Sometimes individual data are less sensitive than their aggregate.  For example:

• The budgets of individual departments of a company may not reveal much information.  But collectively, they reveal where the company is concentrating its resources, and thus telegraph its business strategy.
• In the movie Mission: Impossible (1996), the recovery of a NOC (non-official cover) list is a focus of Agent Ethan Hunt.  One half of the list contains the code names of secret agents, and the other half contains the agents' real names.  Each half individually reveals sensitive information, and their combination reveals even more information.

Aggregation is particularly relevant in the context of databases. For the purpose of this problem, suppose that a database comprises a number of datasets. (A dataset might be a table or a view.) Further, suppose that each dataset is assigned a sensitivity label such as Unclassified, Secret, or Top Secret. (We ignore compartments in this problem.)  Then it might be the case that datasets A and B are both Unclassified, but that their aggregation is Secret. To model this, let the function L(R), where R is a set of datasets---for example, R={A,B}--- denote the sensitivity of the aggregation of all the datasets in R. As healthiness conditions on L, we require that:

• For all A, L({A}) = sensitivity of A.
• If R ⊆ R' then L(R) ≤ L(R').

Our goal in this problem is to develop a MAC model for this scenario. Suppose that an object is a document containing information derived from the database---e.g., the result of queries on datasets. A subject, as usual, is a process executing on behalf of a user. An entity is either a subject or an object. 
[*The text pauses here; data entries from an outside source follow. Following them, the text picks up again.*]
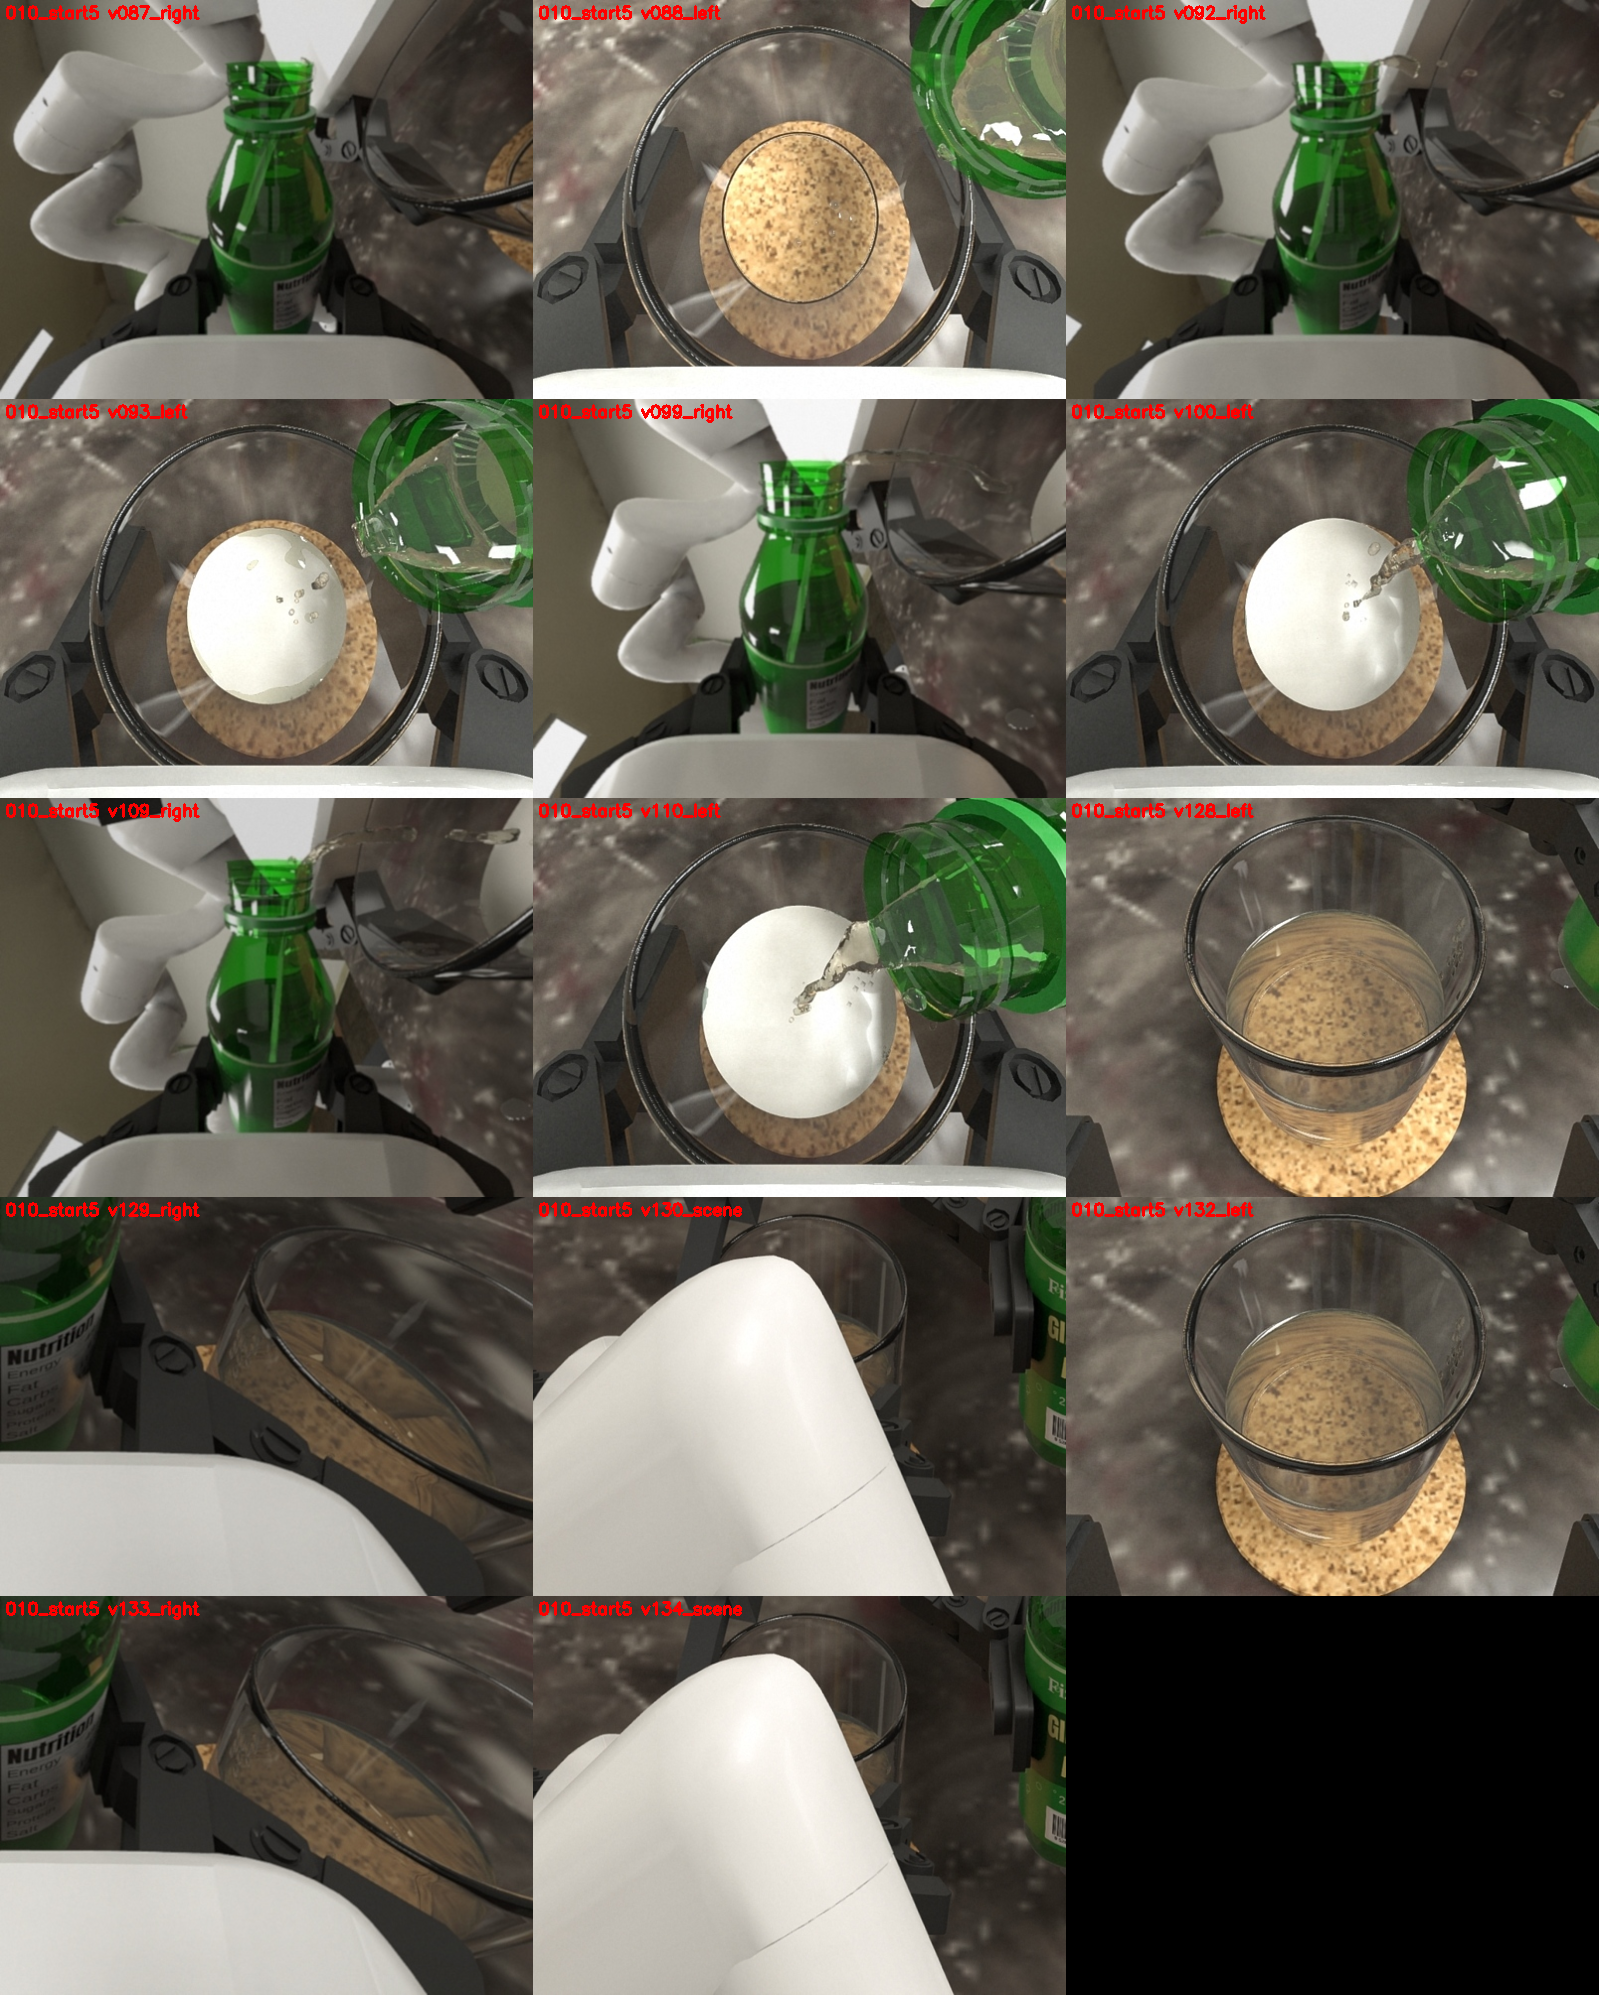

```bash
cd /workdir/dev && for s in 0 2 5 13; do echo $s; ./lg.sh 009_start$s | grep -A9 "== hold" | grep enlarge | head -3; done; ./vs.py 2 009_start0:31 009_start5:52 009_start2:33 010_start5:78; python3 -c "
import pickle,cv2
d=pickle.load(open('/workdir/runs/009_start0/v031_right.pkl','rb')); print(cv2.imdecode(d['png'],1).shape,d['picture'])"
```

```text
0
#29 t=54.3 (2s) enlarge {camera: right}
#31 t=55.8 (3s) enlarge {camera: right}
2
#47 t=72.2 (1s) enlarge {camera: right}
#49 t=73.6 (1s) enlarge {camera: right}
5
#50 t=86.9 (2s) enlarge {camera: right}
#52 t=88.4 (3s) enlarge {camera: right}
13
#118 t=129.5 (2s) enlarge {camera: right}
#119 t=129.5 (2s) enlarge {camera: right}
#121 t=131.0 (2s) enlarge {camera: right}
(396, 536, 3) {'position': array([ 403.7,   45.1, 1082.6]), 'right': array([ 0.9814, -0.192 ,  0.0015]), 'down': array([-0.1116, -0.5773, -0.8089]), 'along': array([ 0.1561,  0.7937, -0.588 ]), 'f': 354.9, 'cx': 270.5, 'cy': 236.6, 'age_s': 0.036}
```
1. Construct your own real-world example, using the database model above, of aggregate data that are more sensitive than their constituents.  Your example should include at least three datasets.  Identify what L(R) is for each possible subset R of your datasets.  (If you need inspiration, begin by supposing that one of the datasets is a set of photographs.)
   
2. Suppose that each object (and subject) is labelled with its sensitivity (or clearance). We could then attempt to employ the Bell and LaPadula security conditions ("no read up, no write down"). However, we claim that these conditions are insufficient to guarantee the following policy: 

   P1: An object never contains information whose sensitivity is higher than the object's label.

   Using your example database from part 1, prove this claim by exhibiting a series of read and write operations that effect such an information flow. You may freely invent entities and their labels.
   
3. Instead of sensitivity, suppose that each entity is labelled with a set of datasets. Give new conditions for reading and writing. Your conditions should guarantee the following policy:
   

   P2: If X is labelled with R, then the information in datasets R should be allowed to flow to X, and information from datasets other than those in R should not be allowed to flow to X.

Problem 3:

Recall that revocation of capabilities can be implemented by using revocation tags. Here each capability is a triple, < O , Privs, revTag >. And to revoke a capability C1 = < O1 , Privs1 , revTag1 >, it suffices that revTag1 be added to a set of revocation tags that the reference monitor for object O1 maintains.

An alternative approach for revocation of capabilities is to use ordinary capabilities (i.e., pairs < O , Privs >) but allow indirection and chains of capabilities. Here, the named object O in one capability can itself be a capability that appears on a path of capabilities; the final element of that path would be a capability for the object whose access is being authorized. If any capability in the chain is deleted, then all predecessors in the chain are effectively revoked.

Suppose an application has been built in terms capabilities that contain revocation tags. We are required to port this application to a system where capabilities are pairs, but indirection of capabitities and capability chains are supported. Describe the shapes of the "chains" that will be needed to implement the orginal functionality that revocation tags provided. And describe how to implement, using these capability chains, the operation of adding a revocation tag revTag to the set of tags that the reference monitor is maintaining.